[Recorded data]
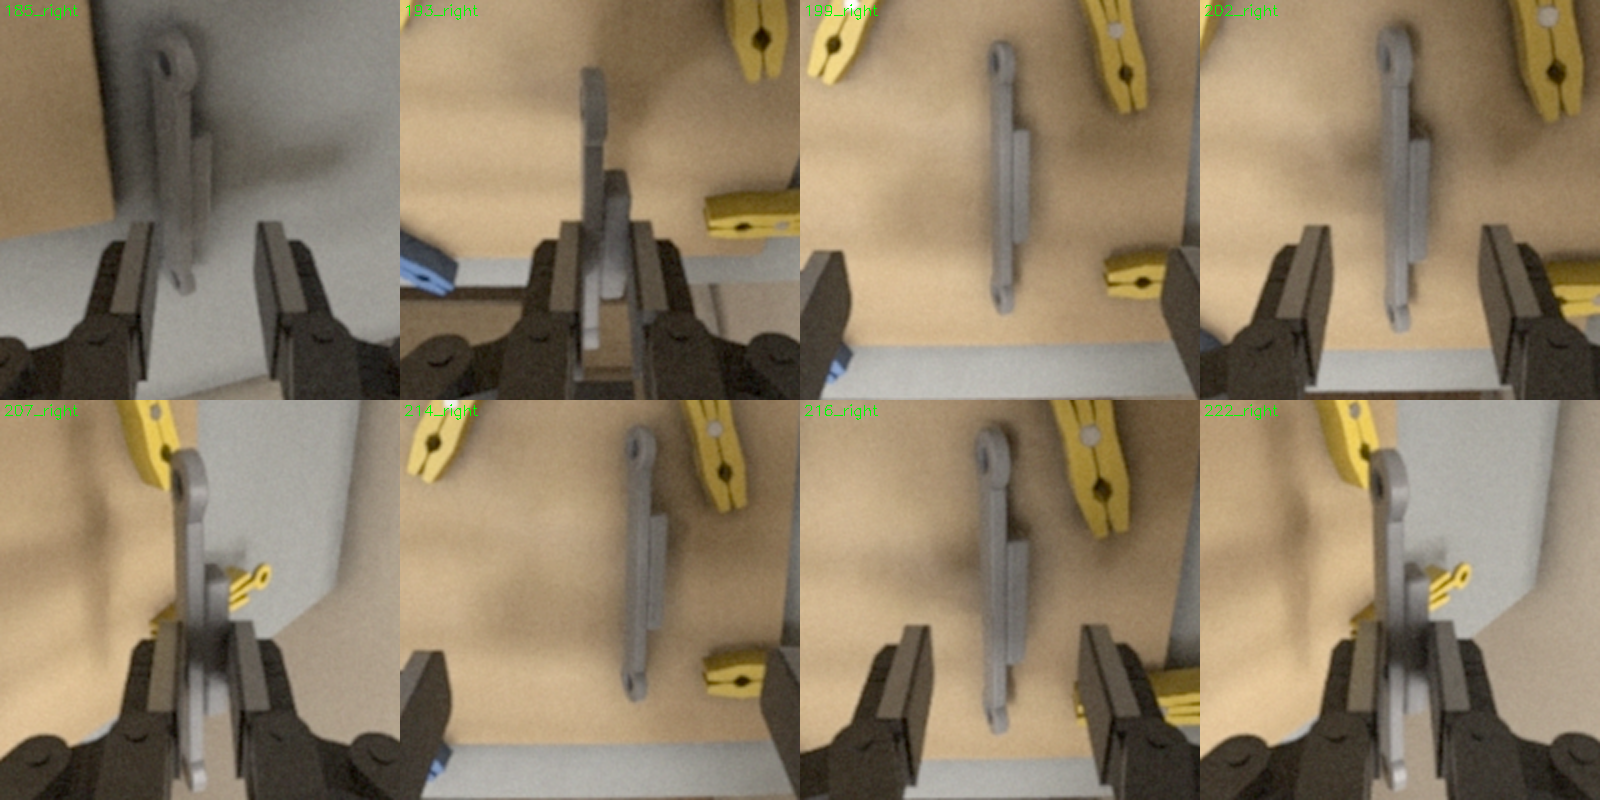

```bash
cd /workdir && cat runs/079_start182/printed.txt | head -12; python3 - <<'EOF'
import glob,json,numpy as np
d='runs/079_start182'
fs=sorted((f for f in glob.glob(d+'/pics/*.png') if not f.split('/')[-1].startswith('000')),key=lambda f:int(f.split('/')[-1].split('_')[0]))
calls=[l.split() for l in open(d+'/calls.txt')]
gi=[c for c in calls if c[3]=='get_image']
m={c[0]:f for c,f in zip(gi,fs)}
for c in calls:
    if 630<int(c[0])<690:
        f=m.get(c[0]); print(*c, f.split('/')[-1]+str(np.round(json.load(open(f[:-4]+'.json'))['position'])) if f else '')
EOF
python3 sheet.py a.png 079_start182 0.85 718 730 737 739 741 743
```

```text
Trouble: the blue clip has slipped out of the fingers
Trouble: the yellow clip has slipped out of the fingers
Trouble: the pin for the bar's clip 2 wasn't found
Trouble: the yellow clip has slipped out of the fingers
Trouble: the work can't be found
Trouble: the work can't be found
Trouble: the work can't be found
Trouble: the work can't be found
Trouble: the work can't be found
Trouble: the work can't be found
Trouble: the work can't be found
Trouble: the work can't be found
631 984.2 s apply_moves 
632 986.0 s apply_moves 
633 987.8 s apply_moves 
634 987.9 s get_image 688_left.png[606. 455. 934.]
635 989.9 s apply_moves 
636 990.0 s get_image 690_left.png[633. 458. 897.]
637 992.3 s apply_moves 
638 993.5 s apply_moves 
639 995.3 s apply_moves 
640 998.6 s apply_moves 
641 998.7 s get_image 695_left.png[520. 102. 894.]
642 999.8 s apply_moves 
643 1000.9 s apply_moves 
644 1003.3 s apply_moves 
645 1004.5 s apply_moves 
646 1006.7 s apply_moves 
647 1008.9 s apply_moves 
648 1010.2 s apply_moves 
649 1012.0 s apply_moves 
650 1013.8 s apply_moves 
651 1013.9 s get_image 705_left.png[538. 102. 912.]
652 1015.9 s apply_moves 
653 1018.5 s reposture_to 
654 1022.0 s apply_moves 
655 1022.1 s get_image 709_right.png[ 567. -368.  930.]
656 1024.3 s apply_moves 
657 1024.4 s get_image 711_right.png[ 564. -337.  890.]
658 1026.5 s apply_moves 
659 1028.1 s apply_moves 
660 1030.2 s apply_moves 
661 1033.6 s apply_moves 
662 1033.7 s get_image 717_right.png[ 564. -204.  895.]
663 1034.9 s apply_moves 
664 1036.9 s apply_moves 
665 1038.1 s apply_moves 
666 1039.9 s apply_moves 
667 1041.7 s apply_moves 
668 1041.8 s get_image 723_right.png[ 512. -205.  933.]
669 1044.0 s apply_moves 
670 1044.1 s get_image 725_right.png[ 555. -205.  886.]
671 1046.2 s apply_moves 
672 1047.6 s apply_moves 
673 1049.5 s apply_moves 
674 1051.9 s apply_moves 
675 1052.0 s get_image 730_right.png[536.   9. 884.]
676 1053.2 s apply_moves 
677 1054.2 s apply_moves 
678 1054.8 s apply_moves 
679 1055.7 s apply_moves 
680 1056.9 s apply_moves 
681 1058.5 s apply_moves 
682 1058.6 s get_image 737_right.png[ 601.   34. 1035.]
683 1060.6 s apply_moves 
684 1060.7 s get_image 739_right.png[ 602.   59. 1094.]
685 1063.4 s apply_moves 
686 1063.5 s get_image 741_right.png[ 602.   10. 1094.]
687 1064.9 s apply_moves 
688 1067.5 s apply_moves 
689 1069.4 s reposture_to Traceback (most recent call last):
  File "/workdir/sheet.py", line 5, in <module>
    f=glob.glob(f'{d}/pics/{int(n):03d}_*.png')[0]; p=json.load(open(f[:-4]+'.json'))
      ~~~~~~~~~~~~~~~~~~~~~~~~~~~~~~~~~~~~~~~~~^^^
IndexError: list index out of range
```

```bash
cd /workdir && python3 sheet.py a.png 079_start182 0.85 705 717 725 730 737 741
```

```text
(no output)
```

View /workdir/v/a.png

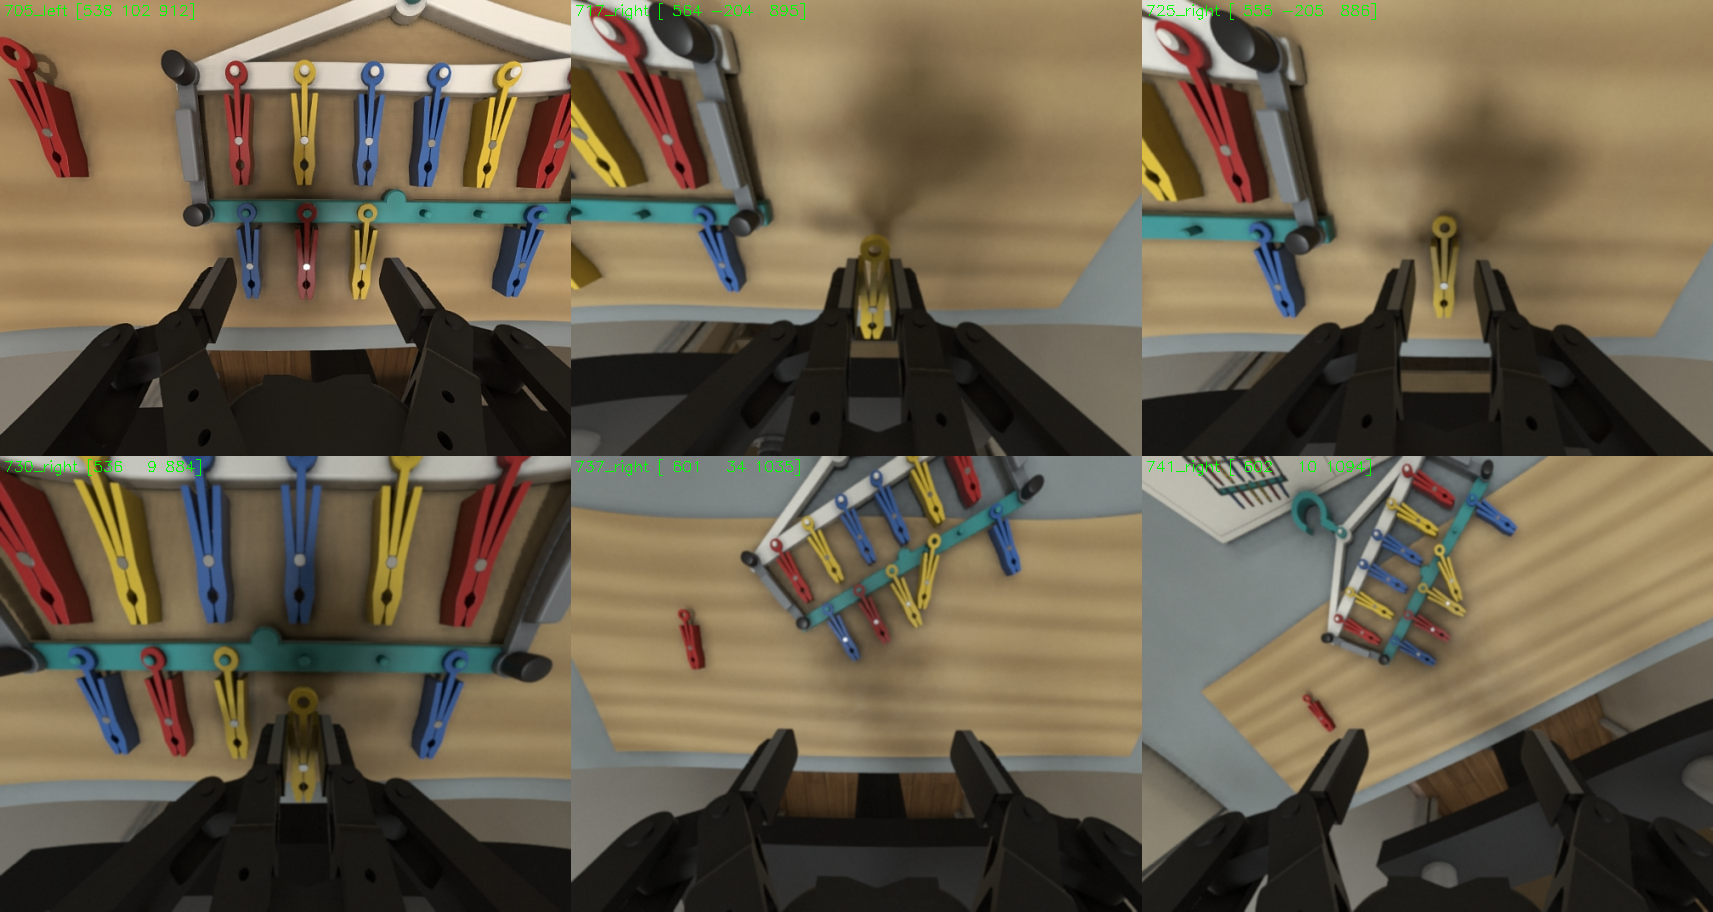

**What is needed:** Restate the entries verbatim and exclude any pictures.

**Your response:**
```bash
cd /workdir && cat runs/079_start182/printed.txt | head -12; python3 - <<'EOF'
import glob,json,numpy as np
d='runs/079_start182'
fs=sorted((f for f in glob.glob(d+'/pics/*.png') if not f.split('/')[-1].startswith('000')),key=lambda f:int(f.split('/')[-1].split('_')[0]))
calls=[l.split() for l in open(d+'/calls.txt')]
gi=[c for c in calls if c[3]=='get_image']
m={c[0]:f for c,f in zip(gi,fs)}
for c in calls:
    if 630<int(c[0])<690:
        f=m.get(c[0]); print(*c, f.split('/')[-1]+str(np.round(json.load(open(f[:-4]+'.json'))['position'])) if f else '')
EOF
python3 sheet.py a.png 079_start182 0.85 718 730 737 739 741 743
```

```text
Trouble: the blue clip has slipped out of the fingers
Trouble: the yellow clip has slipped out of the fingers
Trouble: the pin for the bar's clip 2 wasn't found
Trouble: the yellow clip has slipped out of the fingers
Trouble: the work can't be found
Trouble: the work can't be found
Trouble: the work can't be found
Trouble: the work can't be found
Trouble: the work can't be found
Trouble: the work can't be found
Trouble: the work can't be found
Trouble: the work can't be found
631 984.2 s apply_moves 
632 986.0 s apply_moves 
633 987.8 s apply_moves 
634 987.9 s get_image 688_left.png[606. 455. 934.]
635 989.9 s apply_moves 
636 990.0 s get_image 690_left.png[633. 458. 897.]
637 992.3 s apply_moves 
638 993.5 s apply_moves 
639 995.3 s apply_moves 
640 998.6 s apply_moves 
641 998.7 s get_image 695_left.png[520. 102. 894.]
642 999.8 s apply_moves 
643 1000.9 s apply_moves 
644 1003.3 s apply_moves 
645 1004.5 s apply_moves 
646 1006.7 s apply_moves 
647 1008.9 s apply_moves 
648 1010.2 s apply_moves 
649 1012.0 s apply_moves 
650 1013.8 s apply_moves 
651 1013.9 s get_image 705_left.png[538. 102. 912.]
652 1015.9 s apply_moves 
653 1018.5 s reposture_to 
654 1022.0 s apply_moves 
655 1022.1 s get_image 709_right.png[ 567. -368.  930.]
656 1024.3 s apply_moves 
657 1024.4 s get_image 711_right.png[ 564. -337.  890.]
658 1026.5 s apply_moves 
659 1028.1 s apply_moves 
660 1030.2 s apply_moves 
661 1033.6 s apply_moves 
662 1033.7 s get_image 717_right.png[ 564. -204.  895.]
663 1034.9 s apply_moves 
664 1036.9 s apply_moves 
665 1038.1 s apply_moves 
666 1039.9 s apply_moves 
667 1041.7 s apply_moves 
668 1041.8 s get_image 723_right.png[ 512. -205.  933.]
669 1044.0 s apply_moves 
670 1044.1 s get_image 725_right.png[ 555. -205.  886.]
671 1046.2 s apply_moves 
672 1047.6 s apply_moves 
673 1049.5 s apply_moves 
674 1051.9 s apply_moves 
675 1052.0 s get_image 730_right.png[536.   9. 884.]
676 1053.2 s apply_moves 
677 1054.2 s apply_moves 
678 1054.8 s apply_moves 
679 1055.7 s apply_moves 
680 1056.9 s apply_moves 
681 1058.5 s apply_moves 
682 1058.6 s get_image 737_right.png[ 601.   34. 1035.]
683 1060.6 s apply_moves 
684 1060.7 s get_image 739_right.png[ 602.   59. 1094.]
685 1063.4 s apply_moves 
686 1063.5 s get_image 741_right.png[ 602.   10. 1094.]
687 1064.9 s apply_moves 
688 1067.5 s apply_moves 
689 1069.4 s reposture_to Traceback (most recent call last):
  File "/workdir/sheet.py", line 5, in <module>
    f=glob.glob(f'{d}/pics/{int(n):03d}_*.png')[0]; p=json.load(open(f[:-4]+'.json'))
      ~~~~~~~~~~~~~~~~~~~~~~~~~~~~~~~~~~~~~~~~~^^^
IndexError: list index out of range
```

```bash
cd /workdir && python3 sheet.py a.png 079_start182 0.85 705 717 725 730 737 741
```

```text
(no output)
```

View /workdir/v/a.png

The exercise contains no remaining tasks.